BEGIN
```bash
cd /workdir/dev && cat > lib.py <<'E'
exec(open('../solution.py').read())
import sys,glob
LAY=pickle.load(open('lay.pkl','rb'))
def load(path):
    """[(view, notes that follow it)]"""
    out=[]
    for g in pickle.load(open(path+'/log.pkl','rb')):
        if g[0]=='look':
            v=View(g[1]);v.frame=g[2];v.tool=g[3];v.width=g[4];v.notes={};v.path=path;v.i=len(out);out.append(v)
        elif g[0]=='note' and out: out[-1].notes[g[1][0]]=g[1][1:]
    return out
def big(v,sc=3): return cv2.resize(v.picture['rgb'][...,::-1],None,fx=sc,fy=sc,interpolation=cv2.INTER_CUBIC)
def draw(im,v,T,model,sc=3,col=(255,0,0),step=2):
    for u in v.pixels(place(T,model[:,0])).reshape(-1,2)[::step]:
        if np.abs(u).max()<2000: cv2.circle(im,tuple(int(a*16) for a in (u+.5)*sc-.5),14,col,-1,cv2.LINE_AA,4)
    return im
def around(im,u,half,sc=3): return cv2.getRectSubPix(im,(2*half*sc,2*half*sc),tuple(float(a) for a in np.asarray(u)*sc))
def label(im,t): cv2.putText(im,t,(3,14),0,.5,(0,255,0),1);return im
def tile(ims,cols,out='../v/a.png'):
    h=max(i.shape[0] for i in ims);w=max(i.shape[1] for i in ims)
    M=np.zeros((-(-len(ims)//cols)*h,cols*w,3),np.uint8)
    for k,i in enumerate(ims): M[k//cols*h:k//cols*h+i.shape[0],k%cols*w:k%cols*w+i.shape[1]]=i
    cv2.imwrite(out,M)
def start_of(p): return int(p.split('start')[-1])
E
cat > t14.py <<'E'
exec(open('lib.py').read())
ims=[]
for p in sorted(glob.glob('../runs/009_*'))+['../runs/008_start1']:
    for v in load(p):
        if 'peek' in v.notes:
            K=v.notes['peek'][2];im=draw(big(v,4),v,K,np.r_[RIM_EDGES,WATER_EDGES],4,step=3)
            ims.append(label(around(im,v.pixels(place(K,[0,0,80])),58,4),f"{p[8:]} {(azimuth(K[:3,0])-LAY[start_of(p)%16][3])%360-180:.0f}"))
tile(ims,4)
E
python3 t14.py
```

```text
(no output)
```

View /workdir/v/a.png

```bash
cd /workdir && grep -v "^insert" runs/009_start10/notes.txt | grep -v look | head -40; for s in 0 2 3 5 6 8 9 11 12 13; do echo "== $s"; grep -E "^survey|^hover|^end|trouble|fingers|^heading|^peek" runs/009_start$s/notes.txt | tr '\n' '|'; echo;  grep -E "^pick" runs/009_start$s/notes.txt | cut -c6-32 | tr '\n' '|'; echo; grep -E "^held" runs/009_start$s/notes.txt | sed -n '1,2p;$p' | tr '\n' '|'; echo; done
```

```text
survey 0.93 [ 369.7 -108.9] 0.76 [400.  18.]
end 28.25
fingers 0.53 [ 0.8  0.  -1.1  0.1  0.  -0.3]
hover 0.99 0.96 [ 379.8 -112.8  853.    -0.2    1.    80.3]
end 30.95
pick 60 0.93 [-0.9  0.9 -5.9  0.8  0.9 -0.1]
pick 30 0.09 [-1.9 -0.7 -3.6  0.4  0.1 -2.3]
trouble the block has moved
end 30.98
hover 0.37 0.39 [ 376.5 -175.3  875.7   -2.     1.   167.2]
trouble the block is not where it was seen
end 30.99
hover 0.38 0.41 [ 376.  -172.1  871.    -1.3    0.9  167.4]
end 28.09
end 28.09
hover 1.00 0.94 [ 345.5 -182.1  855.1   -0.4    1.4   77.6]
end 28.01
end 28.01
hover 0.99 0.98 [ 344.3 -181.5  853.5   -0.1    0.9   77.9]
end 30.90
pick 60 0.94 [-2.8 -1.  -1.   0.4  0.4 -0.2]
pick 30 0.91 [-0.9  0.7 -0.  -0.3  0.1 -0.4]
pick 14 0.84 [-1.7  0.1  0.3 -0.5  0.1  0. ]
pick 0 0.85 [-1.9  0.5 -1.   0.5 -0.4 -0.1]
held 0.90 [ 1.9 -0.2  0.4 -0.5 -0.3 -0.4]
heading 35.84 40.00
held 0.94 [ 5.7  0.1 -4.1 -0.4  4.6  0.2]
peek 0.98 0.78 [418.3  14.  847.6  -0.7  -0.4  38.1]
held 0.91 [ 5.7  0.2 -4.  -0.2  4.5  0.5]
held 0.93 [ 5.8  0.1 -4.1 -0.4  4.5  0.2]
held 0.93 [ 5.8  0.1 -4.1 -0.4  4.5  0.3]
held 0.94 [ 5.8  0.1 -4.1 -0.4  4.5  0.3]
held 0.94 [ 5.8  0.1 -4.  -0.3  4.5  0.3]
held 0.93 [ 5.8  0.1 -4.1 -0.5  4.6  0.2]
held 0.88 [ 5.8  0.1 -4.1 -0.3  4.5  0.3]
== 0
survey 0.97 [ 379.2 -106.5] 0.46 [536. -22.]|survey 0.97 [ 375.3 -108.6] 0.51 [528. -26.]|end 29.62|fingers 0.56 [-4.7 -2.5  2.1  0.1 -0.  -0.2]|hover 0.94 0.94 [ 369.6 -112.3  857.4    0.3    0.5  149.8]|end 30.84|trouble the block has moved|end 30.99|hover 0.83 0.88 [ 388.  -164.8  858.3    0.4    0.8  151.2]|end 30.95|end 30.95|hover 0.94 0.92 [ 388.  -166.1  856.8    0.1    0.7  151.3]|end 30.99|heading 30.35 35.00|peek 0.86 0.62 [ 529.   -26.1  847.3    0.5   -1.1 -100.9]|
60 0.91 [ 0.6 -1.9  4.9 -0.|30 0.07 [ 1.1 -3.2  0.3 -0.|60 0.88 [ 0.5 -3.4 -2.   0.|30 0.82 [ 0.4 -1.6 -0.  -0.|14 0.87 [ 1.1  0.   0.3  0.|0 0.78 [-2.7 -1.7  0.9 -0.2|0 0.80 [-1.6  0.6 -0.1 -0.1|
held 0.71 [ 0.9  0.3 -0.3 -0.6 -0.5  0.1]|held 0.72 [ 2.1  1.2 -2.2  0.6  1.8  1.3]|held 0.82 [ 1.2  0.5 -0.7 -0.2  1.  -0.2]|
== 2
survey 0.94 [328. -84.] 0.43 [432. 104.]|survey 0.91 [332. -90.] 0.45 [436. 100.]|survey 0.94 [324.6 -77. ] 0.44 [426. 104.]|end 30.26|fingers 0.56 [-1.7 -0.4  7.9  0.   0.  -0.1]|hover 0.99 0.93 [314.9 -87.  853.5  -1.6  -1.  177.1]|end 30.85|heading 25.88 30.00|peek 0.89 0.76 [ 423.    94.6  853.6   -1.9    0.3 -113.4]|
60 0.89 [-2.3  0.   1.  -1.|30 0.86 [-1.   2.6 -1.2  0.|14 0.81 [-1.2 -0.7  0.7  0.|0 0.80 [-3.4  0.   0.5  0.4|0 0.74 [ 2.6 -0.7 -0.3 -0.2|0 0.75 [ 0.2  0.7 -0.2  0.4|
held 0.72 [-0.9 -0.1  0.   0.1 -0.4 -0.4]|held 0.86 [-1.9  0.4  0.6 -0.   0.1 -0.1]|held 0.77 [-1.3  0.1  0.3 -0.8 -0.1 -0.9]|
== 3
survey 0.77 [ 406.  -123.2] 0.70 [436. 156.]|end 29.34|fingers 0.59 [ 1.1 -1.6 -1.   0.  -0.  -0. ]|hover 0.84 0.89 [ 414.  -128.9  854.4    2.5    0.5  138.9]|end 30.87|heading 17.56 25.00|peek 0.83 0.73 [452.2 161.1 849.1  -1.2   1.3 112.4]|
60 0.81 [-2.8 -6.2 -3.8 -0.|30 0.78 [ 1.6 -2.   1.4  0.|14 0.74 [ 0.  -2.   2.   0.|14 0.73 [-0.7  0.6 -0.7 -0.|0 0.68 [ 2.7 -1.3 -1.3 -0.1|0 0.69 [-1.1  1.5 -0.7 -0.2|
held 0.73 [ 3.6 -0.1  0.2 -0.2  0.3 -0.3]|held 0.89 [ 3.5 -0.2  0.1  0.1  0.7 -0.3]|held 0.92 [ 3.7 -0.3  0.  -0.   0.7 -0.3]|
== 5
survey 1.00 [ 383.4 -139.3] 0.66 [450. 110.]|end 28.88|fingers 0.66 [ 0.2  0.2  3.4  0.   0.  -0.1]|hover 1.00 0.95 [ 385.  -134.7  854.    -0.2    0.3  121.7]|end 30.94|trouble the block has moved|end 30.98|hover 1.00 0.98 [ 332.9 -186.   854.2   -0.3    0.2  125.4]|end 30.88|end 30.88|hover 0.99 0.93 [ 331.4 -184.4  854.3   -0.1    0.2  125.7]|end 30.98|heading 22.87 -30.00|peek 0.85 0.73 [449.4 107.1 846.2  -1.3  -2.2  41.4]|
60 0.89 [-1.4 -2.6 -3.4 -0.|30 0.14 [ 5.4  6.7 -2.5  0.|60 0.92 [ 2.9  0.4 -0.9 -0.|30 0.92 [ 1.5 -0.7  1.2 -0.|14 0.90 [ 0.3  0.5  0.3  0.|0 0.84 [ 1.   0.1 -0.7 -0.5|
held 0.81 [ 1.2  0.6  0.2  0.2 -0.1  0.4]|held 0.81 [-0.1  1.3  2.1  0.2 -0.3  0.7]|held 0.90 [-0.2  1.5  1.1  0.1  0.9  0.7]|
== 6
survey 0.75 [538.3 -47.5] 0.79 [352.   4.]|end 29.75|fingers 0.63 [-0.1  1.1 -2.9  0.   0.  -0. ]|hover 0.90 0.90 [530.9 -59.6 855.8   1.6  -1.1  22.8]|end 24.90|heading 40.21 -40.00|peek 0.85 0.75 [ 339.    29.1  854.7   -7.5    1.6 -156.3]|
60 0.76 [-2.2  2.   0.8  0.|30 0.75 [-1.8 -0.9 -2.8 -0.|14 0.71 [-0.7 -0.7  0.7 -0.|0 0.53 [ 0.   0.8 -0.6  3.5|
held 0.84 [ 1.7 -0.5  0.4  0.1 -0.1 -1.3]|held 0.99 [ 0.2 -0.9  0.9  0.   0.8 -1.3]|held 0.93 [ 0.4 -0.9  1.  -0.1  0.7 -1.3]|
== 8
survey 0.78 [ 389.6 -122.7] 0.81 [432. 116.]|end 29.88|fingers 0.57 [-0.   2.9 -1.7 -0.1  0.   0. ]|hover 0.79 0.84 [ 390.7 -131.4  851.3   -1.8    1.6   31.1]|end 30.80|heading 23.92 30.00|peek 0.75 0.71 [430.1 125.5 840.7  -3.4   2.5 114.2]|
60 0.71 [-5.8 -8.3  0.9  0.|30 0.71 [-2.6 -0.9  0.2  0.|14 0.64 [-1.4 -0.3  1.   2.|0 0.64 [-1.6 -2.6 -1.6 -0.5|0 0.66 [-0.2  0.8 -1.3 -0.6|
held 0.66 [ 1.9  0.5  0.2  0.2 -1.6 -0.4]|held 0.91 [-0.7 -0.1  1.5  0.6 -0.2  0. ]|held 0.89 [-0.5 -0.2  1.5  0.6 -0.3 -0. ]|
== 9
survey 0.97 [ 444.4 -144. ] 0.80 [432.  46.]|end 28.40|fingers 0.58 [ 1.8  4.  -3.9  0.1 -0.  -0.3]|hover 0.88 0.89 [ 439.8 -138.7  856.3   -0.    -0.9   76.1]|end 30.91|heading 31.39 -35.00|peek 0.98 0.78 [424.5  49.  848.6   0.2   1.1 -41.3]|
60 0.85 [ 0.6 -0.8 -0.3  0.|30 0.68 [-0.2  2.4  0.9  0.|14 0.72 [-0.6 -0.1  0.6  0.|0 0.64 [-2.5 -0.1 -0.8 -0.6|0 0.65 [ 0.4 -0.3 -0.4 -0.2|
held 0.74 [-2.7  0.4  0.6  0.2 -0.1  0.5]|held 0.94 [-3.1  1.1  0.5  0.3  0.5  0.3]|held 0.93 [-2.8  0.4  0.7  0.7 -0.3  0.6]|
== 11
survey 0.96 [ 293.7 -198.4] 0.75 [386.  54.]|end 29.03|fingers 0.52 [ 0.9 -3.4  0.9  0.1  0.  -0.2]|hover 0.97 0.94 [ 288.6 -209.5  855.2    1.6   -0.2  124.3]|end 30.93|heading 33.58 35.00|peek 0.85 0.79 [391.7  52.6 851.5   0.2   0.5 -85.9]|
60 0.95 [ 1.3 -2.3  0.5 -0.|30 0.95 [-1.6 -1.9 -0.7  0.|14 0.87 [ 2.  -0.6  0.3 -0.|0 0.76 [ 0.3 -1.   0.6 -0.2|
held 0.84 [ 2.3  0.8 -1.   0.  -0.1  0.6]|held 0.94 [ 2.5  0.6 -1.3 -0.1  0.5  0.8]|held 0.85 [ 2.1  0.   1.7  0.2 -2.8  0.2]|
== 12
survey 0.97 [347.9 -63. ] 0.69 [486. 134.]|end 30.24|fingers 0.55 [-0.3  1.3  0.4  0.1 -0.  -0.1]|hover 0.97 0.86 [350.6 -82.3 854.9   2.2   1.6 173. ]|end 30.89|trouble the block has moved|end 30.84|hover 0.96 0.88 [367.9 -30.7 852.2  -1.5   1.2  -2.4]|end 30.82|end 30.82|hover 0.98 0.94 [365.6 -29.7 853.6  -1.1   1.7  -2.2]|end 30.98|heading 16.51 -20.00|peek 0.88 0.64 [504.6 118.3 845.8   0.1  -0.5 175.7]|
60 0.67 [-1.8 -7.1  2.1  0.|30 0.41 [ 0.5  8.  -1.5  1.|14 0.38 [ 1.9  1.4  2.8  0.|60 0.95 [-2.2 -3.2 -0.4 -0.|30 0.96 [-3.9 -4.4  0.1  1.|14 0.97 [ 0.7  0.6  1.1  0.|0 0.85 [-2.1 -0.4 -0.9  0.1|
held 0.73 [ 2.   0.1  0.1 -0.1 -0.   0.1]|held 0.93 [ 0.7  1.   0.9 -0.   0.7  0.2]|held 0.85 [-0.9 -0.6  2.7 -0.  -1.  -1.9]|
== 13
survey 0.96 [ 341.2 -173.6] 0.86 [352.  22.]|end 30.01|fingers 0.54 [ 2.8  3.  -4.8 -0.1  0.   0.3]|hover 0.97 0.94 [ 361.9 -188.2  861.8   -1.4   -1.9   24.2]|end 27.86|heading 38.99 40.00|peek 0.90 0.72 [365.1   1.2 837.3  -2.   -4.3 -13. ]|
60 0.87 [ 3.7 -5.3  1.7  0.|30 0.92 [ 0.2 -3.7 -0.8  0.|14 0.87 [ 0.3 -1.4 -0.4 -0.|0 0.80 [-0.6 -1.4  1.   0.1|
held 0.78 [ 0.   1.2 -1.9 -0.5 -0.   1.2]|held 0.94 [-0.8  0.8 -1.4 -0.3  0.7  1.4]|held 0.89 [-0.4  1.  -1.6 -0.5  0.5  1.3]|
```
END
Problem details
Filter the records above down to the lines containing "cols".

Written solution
def tile(ims,cols,out='../v/a.png'):
    M=np.zeros((-(-len(ims)//cols)*h,cols*w,3),np.uint8)
    for k,i in enumerate(ims): M[k//cols*h:k//cols*h+i.shape[0],k%cols*w:k%cols*w+i.shape[1]]=i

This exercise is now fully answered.